16 June 2009

Review: Away We Go

Genre: Comedy / Drama

Sam Mendes' latest family drama, Away We Go starring John Krasinski (most popular by means of The Office) and Maya Rudolph (most popular by means of Saturday NIght Live), is admittedly a turn from his previous works of the same category for its own sharp curves into blithe humor - an earnest panache that was notably absent from the more sardonically humorous American Beauty (1999) and the decidedly anhumorous Revolutionary Road (2008). The film in this way makes for a terrific summer movie, as much as perhaps Sideways (2004) did, with its counterbalanced levity and gravity, which in Away We Go teeters on a peak of marital and (more specifically) (pre-)parental distress. While this subject matter itself is not unusual, the fact that Mr. Mendes allows himself to slip away from a hardcore inspection of human interdynamics and into a more freestyle exploration of societal coupledom is what achieves for this film significance. It's as if the director "rerecognized" that distressing foibles and antipathic character sets can be comical on top of acute and amusing (as in a "Kids-Say-the-Darnedest-Things" kind of way) on top of argumentative.

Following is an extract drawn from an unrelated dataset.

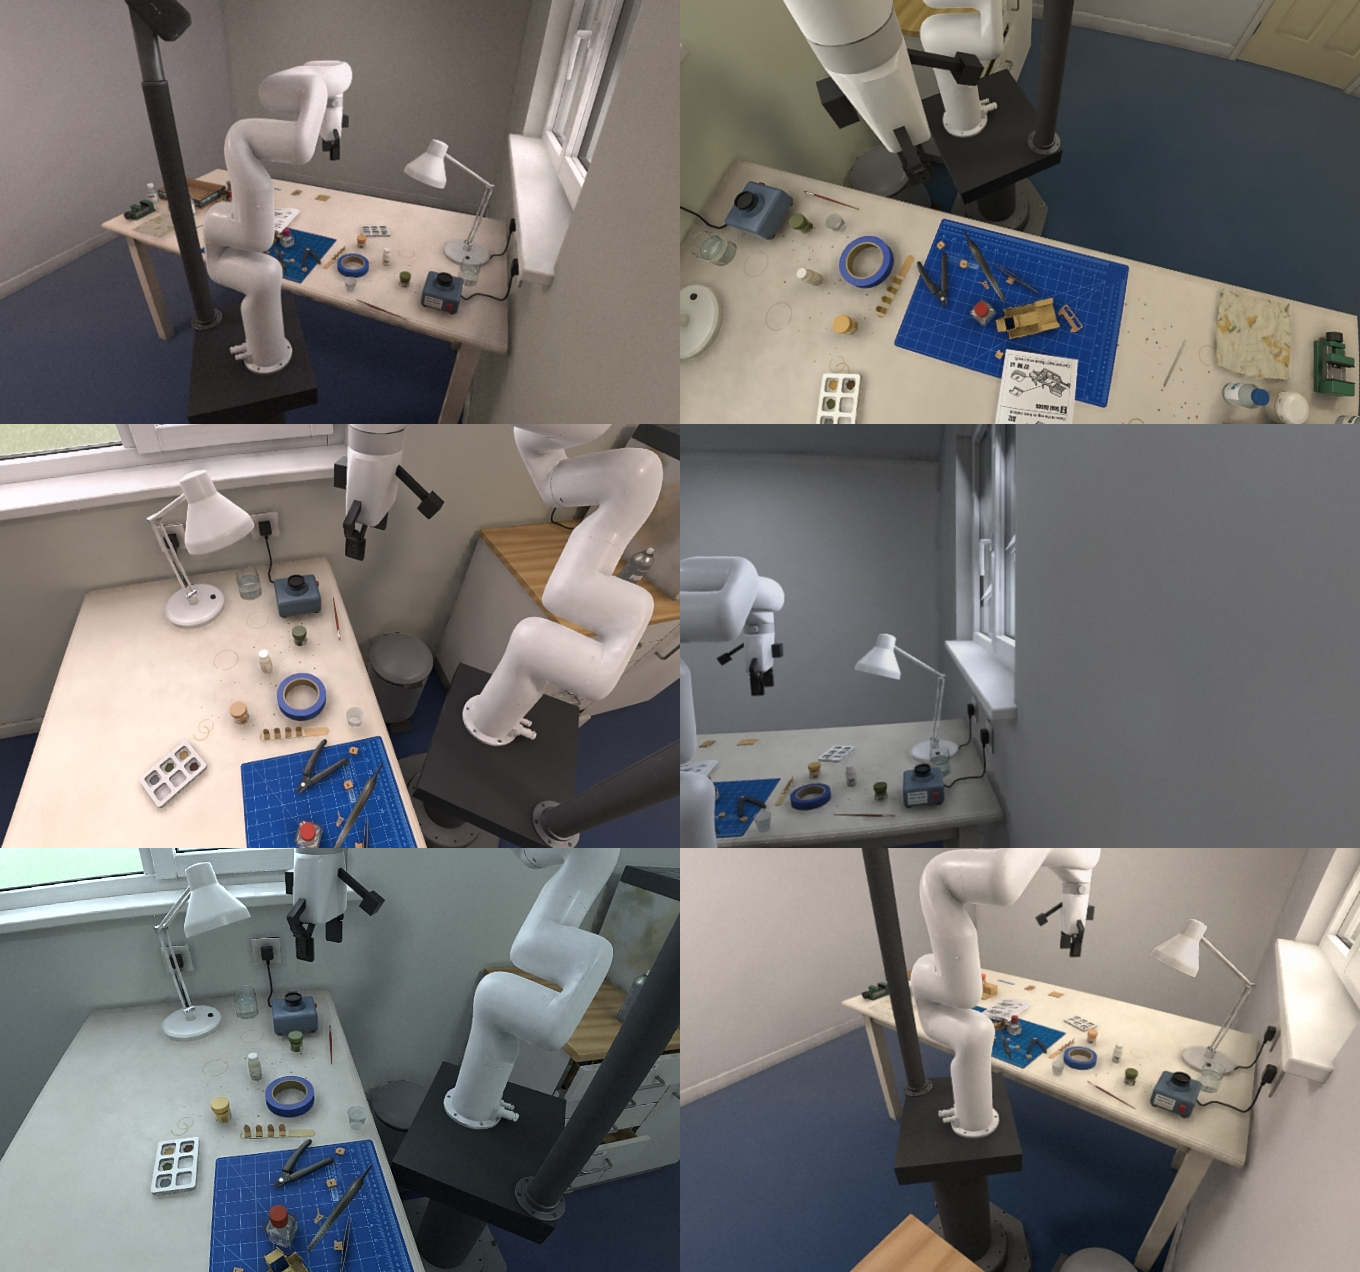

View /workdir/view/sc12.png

And the cast couldn't have been better at realizing that simultaneous union of qualities in the film's screenplay. Though most of the better known actors (than at least the leads are known) in the film have parts that amount to no more than double-sized cameos, they bring a spice and a flavor to the methodical nomadism of the theory behind the film that would have been absent in a much more serious-minded manifestation of the story. Catherine O'Hara shines as an officiously secretive a-parent to Mr. Krasinksi's character, Allison Janney pops and fizzles as a zesty slice of post-modern fortitude and applied laissez-faire, and Maggie Gyllenhaal is simply a gift as a new New-Wave nurturer, painfully aware of all but herself. As a quintet along with the not unworthy turn of Melanie Lynskey as a somehow refreshingly stock "desperate housewife" and the notably present absence of a fifth woman in the home of Mr. Krasinski's fictional brother, the women link and bind the arc of the film as, indeed, a trip to the hot-spots of theoretical womanhood for women currently in their 30s-60s and as, also, a meditation on paths to be chosen or not chosen for an individual tethered to another or so untethered. As our female protagonist, Ms. Rudolph parades her dramatically overly enceinte self through these hotspots and path-starts as if they were exhibits for a woman who perhaps wisely, perhaps unwisely, has decided to delay her moment of decision and bear the full load out in rhetorical observation. She as such a symbol does well to represent the outlook of all younger women - younger not physically but emotionally and psychically - who may once again see their future, with past abolished, as potentially still the world of mysterious yet exciting possibility that they had once envisioned as a full spectrum when they were children but that they have since recidivized into only a few, blocky, extremed items while (they are) at large within society. They, in short, are those who can choose not for a movement or for faux liberation but honestly for themselves, whatever they desire may be.

And, in the end, though perhaps not as glamorous as those of some or as carefree as those of others, their lives are right for them - or at least they earnestly believe they are, which at the time is all that really matters.

Grade: B+, well done upholding the idea of true individualism, true choice, and true honesty about what matters most to one's own self.